The other bouncer said, “Is everyone still breathing?” He pointed at Audrey. “Do you need medical attention? You’re bleeding.”

Did she? Bleeding? She looked down, there was blood on her leg. “That’s not mine.”

Reece was there, with a torn piece of shirt. “Yeah, baby, it is from the bottle. It’s not bad.” He spat on the cotton and wiped at her leg. “It’s only a scratch.” He called over his shoulder, “We’re fine.” Then he took her hand and stood.

He led her out of the laneway while the bouncers got the attackers roused. None of them made any move to get higher than their knees. Two were still unconscious.

She went with him back to the car. He talked the whole way but she had no idea what he was saying. She kept seeing the calm and composed way he’d beaten six men into the ground. She did not understand how that was possible. It wasn’t simply adrenaline. It wasn’t being a hero, or using his size. He’d only had two beers. He’d been brutally systematic and methodically deadly, this man who cut sandwiches into animal shapes for Mia, and once let her draw tattoos all over his arms that took days to wash off.

He paid for their parking and they settled in the car.

He rang Etta. “I’m sorry we’re late. We’re on the way now. Twenty minutes. I said we were sorry. Yes, I understand the concept of overtime. Etta. Etta. Etta. Shit, all right. All right.”

He drove. She stopped seeing blood and hearing men shout. She stopped being shocked and acted. “What was that?”

He glanced at her. “Are you okay?”

He’d probably asked her that a dozen different ways on the walk to the car. “I am not okay. I want answers. I don’t understand what happened.”
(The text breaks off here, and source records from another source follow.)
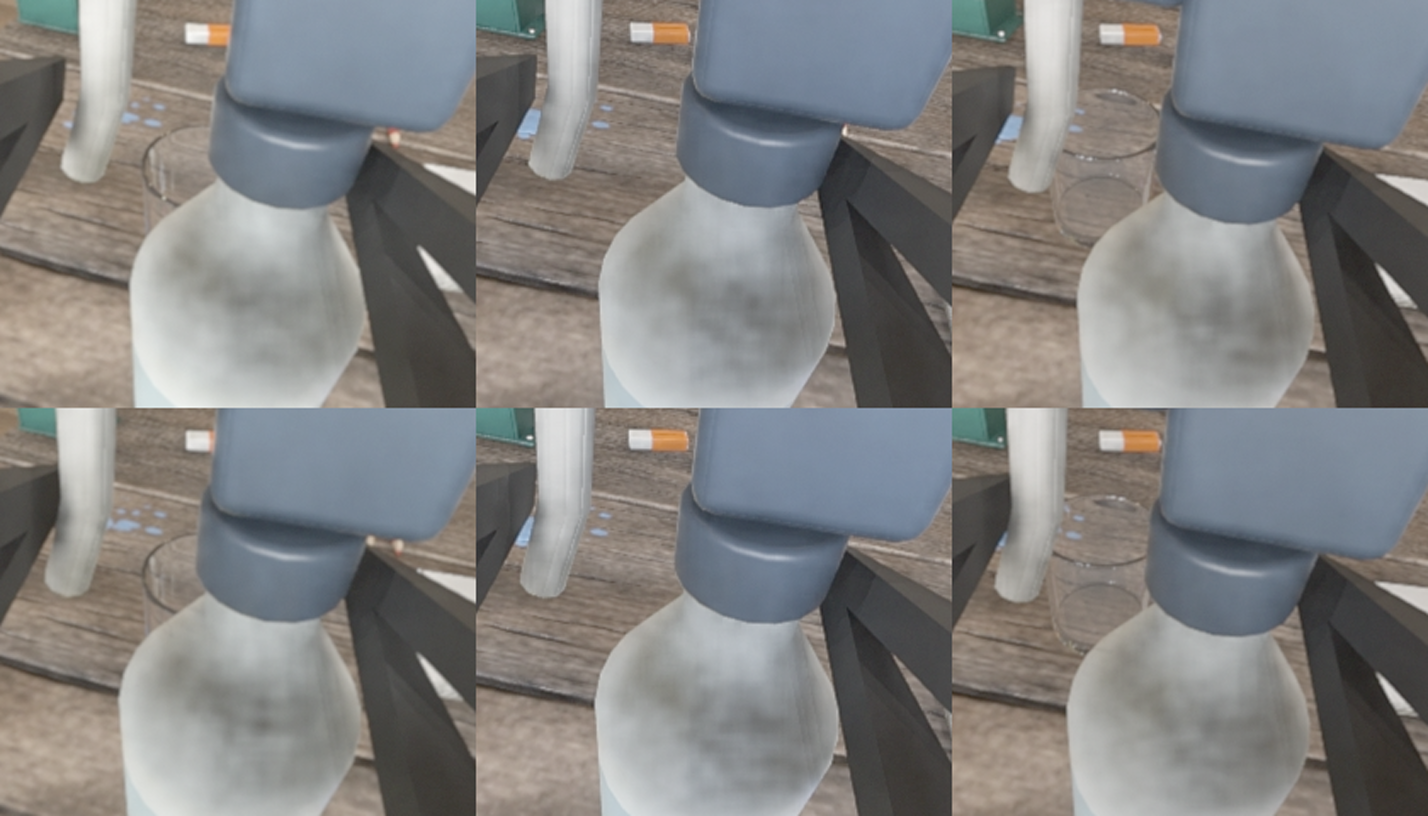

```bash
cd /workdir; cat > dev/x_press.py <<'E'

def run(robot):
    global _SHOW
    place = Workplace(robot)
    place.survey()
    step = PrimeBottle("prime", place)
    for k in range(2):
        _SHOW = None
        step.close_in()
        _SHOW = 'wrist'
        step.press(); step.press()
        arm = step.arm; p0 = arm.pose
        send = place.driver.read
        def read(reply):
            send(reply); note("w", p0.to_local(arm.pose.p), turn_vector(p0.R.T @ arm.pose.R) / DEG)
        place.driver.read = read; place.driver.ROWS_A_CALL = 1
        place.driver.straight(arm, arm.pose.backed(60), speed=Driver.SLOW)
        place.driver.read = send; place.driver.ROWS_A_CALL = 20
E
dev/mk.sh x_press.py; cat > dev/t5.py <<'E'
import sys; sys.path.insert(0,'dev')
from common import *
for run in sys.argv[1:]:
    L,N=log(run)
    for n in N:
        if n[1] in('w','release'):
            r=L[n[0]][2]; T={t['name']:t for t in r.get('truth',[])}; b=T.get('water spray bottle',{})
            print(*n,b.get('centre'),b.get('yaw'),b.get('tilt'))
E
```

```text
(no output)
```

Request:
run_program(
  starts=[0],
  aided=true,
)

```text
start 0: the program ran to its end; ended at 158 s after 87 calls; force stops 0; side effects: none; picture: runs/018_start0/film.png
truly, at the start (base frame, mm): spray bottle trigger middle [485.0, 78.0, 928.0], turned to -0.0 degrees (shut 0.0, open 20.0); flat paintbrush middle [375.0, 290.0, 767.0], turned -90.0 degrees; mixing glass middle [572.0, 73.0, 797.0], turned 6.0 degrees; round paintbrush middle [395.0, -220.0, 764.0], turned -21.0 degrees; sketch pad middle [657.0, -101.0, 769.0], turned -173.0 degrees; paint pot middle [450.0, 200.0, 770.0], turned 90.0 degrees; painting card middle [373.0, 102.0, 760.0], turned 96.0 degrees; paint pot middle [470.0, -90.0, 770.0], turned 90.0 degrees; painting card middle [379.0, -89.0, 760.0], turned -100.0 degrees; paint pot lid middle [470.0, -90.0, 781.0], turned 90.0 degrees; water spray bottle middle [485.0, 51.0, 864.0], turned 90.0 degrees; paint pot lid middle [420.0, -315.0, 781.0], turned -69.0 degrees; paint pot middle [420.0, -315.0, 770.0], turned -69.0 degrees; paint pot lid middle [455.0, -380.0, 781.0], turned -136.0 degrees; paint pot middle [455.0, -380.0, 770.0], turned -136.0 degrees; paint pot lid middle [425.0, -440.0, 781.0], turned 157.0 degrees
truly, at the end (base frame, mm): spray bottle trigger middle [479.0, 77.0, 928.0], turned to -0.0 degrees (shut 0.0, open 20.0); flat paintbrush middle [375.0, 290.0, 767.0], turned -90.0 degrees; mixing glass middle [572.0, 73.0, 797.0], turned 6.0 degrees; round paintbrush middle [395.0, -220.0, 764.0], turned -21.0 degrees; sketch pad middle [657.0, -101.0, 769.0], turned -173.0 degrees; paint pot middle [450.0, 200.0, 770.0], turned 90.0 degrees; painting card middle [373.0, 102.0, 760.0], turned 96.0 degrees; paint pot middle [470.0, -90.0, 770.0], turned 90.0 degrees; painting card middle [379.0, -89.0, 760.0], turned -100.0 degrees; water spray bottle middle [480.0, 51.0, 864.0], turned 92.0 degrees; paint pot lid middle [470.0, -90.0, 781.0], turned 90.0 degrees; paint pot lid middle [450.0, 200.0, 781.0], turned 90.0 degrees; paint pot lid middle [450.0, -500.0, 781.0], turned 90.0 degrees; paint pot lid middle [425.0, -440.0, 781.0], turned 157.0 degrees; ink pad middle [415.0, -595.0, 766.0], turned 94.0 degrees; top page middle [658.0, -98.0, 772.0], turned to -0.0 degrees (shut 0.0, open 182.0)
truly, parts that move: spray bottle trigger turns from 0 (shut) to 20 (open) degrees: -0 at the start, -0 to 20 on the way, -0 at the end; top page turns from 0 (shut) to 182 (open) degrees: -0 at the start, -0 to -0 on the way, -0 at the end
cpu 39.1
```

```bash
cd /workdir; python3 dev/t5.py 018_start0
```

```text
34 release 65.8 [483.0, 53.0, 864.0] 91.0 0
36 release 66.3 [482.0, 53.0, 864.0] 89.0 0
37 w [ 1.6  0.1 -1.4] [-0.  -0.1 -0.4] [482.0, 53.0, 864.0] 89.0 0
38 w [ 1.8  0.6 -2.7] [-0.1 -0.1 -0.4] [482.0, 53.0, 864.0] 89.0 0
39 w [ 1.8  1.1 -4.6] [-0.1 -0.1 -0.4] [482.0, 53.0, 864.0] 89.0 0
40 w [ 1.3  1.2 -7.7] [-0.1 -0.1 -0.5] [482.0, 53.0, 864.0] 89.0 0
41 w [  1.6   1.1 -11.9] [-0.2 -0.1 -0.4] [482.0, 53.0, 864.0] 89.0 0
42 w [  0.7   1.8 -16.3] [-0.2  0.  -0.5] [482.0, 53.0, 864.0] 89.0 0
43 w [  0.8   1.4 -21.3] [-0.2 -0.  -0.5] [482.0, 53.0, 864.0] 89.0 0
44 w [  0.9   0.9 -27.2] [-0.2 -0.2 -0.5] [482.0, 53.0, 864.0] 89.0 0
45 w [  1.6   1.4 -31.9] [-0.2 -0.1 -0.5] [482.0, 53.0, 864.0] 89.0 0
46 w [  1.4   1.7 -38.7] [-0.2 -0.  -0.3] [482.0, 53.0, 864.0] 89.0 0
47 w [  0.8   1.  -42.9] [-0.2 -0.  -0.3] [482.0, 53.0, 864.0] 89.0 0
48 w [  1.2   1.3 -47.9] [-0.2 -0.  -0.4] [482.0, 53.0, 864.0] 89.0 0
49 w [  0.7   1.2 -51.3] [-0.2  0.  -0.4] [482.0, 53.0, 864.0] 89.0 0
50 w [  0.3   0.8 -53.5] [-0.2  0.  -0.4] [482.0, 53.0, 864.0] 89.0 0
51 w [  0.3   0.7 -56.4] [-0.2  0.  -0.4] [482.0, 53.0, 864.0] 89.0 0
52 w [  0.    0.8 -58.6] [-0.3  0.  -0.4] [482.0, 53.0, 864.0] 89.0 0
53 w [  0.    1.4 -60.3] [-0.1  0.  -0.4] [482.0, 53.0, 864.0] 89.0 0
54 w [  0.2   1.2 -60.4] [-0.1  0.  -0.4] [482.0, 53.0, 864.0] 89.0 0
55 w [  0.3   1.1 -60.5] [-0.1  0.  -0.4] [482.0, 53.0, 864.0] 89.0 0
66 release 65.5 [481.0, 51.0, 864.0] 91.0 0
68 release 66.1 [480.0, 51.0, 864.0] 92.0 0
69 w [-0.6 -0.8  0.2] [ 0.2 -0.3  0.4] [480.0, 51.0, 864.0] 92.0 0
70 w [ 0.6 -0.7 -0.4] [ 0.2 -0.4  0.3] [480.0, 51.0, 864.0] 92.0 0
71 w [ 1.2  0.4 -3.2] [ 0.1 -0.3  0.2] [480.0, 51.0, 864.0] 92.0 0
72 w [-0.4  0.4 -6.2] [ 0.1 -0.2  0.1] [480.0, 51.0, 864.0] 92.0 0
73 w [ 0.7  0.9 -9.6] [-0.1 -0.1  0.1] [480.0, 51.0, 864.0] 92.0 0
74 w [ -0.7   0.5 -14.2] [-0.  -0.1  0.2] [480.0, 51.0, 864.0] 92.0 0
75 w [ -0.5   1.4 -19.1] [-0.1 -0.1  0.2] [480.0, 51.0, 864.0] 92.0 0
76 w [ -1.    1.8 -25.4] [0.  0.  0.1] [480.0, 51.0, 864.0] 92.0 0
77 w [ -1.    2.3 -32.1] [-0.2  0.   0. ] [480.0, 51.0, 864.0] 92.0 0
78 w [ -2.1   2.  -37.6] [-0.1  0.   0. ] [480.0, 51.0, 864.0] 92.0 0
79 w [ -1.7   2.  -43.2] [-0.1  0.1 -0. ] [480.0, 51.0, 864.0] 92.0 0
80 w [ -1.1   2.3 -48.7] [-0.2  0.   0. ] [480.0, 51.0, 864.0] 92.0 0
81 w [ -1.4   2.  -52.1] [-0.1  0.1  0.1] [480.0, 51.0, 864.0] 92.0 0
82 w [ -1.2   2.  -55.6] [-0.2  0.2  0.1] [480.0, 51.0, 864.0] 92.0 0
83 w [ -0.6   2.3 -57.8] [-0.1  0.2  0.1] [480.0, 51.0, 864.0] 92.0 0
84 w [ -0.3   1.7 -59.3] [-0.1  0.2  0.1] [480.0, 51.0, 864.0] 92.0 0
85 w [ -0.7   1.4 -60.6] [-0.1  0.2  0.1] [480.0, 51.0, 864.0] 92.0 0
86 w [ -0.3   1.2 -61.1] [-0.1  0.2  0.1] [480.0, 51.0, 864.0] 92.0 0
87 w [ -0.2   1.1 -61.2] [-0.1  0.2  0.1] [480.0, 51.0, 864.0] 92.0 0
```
“I’m a big guy. I can handle myself.”

She swivelled to face him. “You were a machine. You don’t get that way by being a nanny or by some miracle when you’re threatened.”

“No, baby. I leaned to do that. But I don’t do it anymore.”

She shivered, but she wasn’t cold. “You learned to do it, to beat people up. Explain what that means.”

“Let’s get home and get some antiseptic on your leg and we can talk about it with a cup of tea, okay?”

“I don’t want a fucking cup of tea.”

He flinched.

Six men coming at him with the intention of hurting him hadn’t made him twitch, but her use of a swear word did.

“Pull over. Call Etta and tell her we need more time. As long as it takes you to tell me what you just did. The damn bouncers didn’t believe what they saw. You need to make me understand how the man I trust my daughter with can beat six men bloody and unconscious and walk away without a scratch on him.”